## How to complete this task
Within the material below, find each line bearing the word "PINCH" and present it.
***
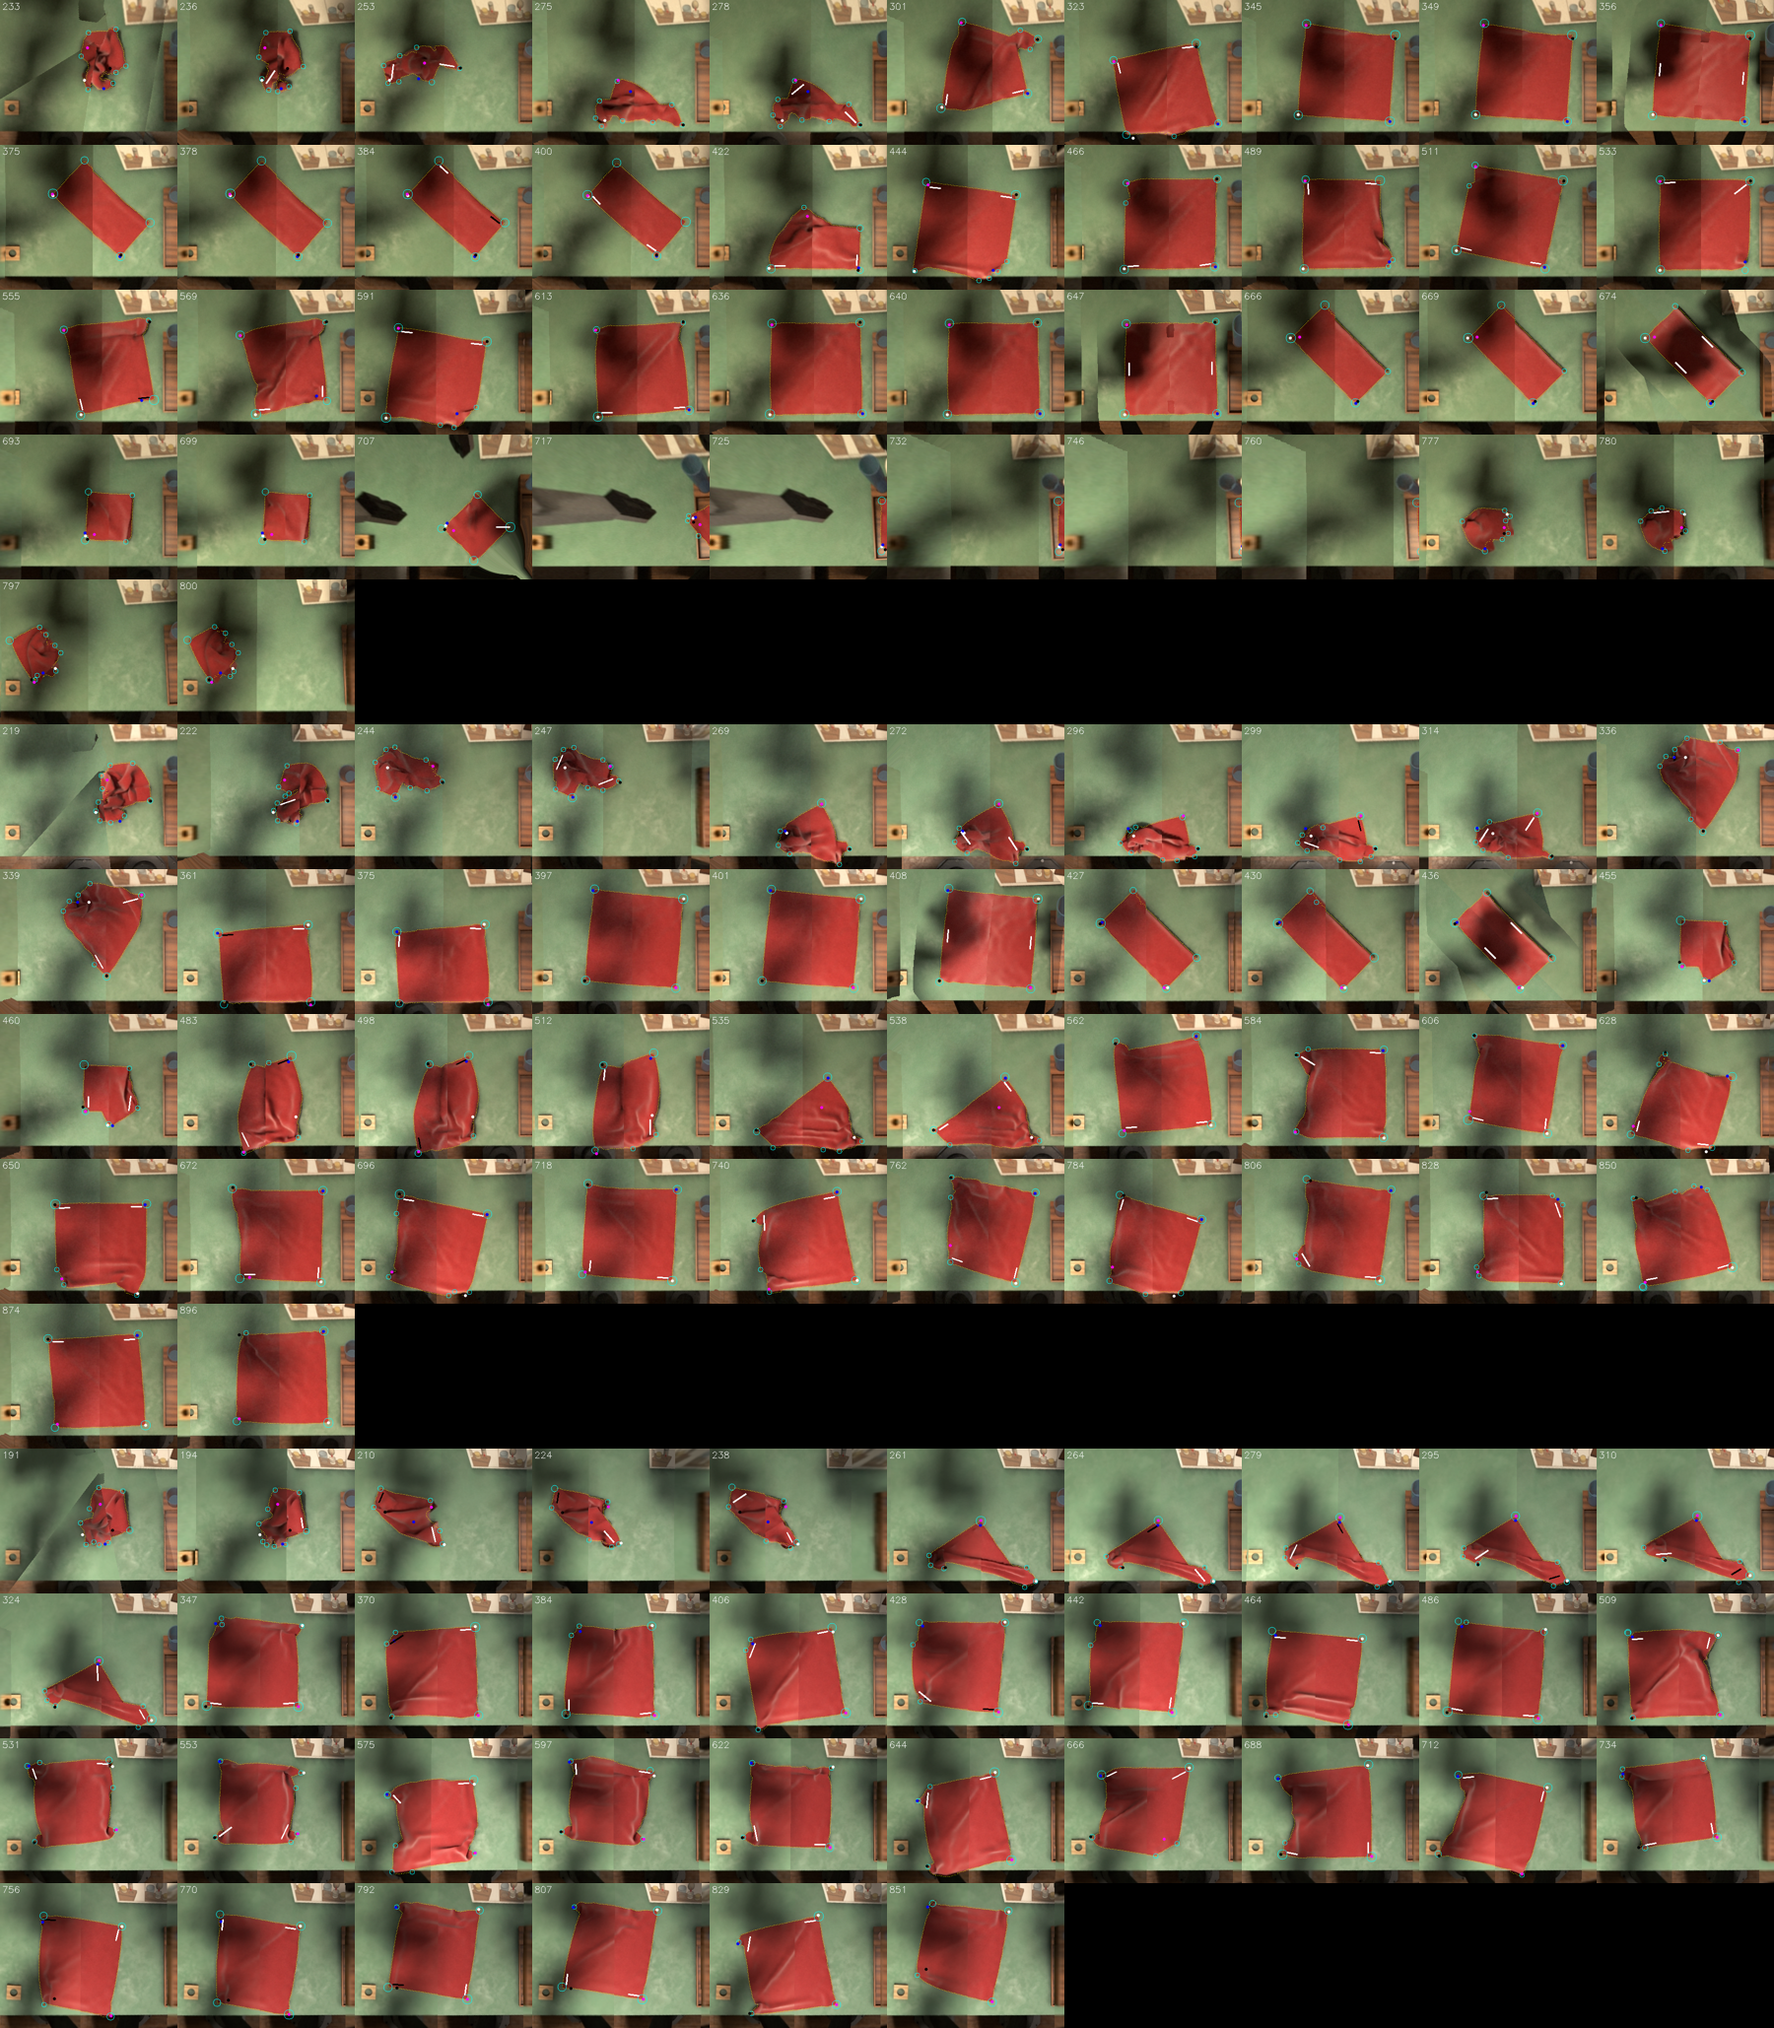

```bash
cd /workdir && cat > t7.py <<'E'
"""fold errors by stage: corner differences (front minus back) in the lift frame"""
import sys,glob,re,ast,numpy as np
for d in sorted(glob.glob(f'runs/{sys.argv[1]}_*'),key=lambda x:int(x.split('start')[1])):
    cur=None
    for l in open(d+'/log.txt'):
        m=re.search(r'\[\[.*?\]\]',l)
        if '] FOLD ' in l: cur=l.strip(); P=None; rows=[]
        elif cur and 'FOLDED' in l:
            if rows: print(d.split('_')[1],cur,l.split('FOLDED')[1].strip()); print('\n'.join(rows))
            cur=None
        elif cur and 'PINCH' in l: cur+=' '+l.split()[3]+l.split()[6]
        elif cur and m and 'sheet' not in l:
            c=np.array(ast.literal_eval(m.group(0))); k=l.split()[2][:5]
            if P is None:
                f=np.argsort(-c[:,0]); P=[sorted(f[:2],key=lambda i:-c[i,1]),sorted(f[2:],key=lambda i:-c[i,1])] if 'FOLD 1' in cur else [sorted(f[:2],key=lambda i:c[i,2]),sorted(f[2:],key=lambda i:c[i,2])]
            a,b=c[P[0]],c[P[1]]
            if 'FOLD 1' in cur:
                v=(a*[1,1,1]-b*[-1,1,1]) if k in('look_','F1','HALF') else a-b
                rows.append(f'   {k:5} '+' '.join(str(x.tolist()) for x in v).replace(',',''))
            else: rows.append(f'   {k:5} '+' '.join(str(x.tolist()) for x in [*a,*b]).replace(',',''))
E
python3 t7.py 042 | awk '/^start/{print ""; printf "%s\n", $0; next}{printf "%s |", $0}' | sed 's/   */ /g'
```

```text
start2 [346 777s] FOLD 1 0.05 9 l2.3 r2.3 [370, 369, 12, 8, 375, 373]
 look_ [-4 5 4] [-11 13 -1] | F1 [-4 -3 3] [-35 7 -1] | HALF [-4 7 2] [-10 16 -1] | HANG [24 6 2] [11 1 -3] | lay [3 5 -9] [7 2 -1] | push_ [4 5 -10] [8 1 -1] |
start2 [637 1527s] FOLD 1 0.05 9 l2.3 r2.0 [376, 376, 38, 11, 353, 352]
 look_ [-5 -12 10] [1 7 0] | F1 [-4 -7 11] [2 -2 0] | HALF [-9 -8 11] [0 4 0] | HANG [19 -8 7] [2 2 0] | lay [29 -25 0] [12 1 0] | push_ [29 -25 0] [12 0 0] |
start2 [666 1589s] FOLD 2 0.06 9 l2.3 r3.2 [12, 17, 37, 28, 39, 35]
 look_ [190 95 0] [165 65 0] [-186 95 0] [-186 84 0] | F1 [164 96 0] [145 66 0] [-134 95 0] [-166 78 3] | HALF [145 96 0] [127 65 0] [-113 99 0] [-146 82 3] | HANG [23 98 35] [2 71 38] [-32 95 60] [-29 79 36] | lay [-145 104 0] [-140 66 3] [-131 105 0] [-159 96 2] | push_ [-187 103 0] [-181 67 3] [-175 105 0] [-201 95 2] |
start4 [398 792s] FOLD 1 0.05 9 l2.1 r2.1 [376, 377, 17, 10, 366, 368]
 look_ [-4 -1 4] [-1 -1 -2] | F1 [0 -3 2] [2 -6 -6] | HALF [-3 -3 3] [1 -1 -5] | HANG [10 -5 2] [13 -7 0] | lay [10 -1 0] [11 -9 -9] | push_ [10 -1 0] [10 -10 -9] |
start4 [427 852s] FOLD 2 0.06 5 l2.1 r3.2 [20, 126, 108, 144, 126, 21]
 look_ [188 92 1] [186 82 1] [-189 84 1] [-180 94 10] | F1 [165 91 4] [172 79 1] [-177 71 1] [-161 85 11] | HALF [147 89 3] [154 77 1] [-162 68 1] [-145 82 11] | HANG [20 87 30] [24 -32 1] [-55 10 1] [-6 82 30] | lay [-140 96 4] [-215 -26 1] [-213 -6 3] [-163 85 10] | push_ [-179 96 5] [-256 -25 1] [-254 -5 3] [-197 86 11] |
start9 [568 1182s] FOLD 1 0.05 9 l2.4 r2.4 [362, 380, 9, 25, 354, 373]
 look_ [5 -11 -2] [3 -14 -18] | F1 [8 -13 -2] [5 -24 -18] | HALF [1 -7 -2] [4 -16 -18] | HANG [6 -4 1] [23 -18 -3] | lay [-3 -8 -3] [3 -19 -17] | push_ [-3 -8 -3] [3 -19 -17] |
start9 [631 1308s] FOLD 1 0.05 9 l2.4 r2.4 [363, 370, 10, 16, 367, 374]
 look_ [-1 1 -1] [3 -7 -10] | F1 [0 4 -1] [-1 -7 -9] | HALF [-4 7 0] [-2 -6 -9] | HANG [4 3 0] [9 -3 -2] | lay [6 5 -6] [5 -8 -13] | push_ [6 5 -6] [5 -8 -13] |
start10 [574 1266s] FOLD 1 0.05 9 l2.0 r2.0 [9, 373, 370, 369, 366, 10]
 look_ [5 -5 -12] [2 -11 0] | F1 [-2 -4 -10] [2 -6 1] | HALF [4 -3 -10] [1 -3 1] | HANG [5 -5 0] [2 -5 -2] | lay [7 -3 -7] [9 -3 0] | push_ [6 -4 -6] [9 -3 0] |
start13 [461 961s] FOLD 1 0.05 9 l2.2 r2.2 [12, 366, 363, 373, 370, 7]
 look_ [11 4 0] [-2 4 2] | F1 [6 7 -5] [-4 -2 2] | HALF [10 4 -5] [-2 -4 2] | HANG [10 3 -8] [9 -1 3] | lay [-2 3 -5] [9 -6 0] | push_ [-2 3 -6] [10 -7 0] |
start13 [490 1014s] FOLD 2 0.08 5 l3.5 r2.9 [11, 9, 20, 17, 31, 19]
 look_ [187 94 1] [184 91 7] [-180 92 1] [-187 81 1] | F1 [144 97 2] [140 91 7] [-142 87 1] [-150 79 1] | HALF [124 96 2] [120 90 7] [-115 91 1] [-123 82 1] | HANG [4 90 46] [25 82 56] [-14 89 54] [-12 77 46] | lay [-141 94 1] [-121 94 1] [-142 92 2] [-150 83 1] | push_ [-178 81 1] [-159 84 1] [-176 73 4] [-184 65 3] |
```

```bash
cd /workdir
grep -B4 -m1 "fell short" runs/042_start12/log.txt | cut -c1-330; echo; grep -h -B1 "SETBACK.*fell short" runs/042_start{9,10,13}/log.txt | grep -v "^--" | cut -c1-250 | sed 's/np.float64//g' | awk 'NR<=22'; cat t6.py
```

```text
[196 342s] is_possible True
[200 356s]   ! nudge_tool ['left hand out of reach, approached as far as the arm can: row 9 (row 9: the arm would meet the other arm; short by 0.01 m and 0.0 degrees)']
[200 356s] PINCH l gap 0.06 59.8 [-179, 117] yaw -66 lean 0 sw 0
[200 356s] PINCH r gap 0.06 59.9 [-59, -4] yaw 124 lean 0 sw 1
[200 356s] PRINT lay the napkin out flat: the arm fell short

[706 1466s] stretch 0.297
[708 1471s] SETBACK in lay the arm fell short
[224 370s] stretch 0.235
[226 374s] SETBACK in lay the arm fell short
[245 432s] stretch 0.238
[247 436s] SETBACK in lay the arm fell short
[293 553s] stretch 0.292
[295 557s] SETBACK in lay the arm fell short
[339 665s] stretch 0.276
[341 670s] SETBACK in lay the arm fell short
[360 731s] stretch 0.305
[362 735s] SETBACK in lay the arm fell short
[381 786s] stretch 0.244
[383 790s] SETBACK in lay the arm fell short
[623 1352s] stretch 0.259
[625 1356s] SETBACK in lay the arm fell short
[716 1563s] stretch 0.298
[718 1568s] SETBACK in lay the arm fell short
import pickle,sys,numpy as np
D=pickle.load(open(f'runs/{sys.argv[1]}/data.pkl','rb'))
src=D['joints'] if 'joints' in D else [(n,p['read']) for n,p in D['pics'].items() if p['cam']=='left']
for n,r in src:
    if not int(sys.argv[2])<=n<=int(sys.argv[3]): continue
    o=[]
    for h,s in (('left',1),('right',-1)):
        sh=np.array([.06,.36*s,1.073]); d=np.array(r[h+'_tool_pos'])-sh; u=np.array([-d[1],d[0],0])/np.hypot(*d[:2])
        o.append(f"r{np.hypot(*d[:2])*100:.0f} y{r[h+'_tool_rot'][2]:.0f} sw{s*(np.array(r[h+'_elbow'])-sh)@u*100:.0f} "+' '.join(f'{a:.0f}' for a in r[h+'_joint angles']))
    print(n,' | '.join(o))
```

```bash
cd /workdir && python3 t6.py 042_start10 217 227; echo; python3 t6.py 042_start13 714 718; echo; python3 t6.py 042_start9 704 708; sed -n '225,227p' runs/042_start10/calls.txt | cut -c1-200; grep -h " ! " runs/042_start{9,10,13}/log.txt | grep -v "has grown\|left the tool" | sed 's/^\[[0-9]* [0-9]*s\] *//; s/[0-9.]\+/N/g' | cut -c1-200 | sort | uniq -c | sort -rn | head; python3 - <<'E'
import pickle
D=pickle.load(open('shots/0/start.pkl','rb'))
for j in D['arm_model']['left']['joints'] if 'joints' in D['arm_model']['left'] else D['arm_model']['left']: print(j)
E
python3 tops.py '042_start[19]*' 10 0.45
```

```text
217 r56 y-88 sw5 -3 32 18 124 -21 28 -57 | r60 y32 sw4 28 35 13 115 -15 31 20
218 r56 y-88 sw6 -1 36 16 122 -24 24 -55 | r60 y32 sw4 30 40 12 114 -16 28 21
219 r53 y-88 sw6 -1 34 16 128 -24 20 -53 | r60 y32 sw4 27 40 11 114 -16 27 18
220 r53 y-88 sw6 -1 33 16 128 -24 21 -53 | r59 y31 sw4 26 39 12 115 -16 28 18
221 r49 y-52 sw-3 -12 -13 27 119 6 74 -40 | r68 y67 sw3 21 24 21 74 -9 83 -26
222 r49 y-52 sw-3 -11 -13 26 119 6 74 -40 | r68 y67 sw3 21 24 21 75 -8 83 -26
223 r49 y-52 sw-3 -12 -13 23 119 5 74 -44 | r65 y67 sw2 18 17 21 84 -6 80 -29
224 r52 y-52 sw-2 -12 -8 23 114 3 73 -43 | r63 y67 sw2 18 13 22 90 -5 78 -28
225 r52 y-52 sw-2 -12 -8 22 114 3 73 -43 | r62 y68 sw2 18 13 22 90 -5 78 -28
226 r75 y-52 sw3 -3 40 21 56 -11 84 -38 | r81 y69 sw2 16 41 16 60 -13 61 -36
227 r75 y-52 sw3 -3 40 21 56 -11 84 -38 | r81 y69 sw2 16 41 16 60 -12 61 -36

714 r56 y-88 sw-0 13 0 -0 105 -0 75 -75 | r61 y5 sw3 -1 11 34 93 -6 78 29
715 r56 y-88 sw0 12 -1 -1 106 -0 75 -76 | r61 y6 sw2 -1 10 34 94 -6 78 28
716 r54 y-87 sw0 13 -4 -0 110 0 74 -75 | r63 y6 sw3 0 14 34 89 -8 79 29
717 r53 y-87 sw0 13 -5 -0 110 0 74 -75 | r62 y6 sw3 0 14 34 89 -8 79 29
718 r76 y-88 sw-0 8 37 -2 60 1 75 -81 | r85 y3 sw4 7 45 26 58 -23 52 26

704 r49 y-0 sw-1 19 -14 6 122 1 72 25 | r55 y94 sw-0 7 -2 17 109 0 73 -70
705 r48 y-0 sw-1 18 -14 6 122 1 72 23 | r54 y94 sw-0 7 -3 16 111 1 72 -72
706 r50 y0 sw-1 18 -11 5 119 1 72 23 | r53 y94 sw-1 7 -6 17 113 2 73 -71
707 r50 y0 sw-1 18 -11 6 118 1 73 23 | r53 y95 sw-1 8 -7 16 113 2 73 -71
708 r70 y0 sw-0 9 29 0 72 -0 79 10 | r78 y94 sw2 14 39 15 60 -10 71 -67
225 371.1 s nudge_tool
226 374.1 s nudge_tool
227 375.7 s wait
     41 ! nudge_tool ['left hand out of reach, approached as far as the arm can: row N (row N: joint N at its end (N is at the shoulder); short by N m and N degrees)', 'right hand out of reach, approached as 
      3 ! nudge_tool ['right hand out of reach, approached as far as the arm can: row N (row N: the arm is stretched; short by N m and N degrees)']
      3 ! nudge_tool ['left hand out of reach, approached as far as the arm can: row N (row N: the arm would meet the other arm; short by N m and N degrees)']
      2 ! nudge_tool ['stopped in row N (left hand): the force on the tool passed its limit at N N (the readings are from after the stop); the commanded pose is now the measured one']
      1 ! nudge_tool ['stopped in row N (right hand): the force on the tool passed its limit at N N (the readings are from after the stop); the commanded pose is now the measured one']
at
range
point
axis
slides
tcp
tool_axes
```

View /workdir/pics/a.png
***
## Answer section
        elif cur and 'PINCH' in l: cur+=' '+l.split()[3]+l.split()[6]
[200 356s] PINCH l gap 0.06 59.8 [-179, 117] yaw -66 lean 0 sw 0
[200 356s] PINCH r gap 0.06 59.9 [-59, -4] yaw 124 lean 0 sw 1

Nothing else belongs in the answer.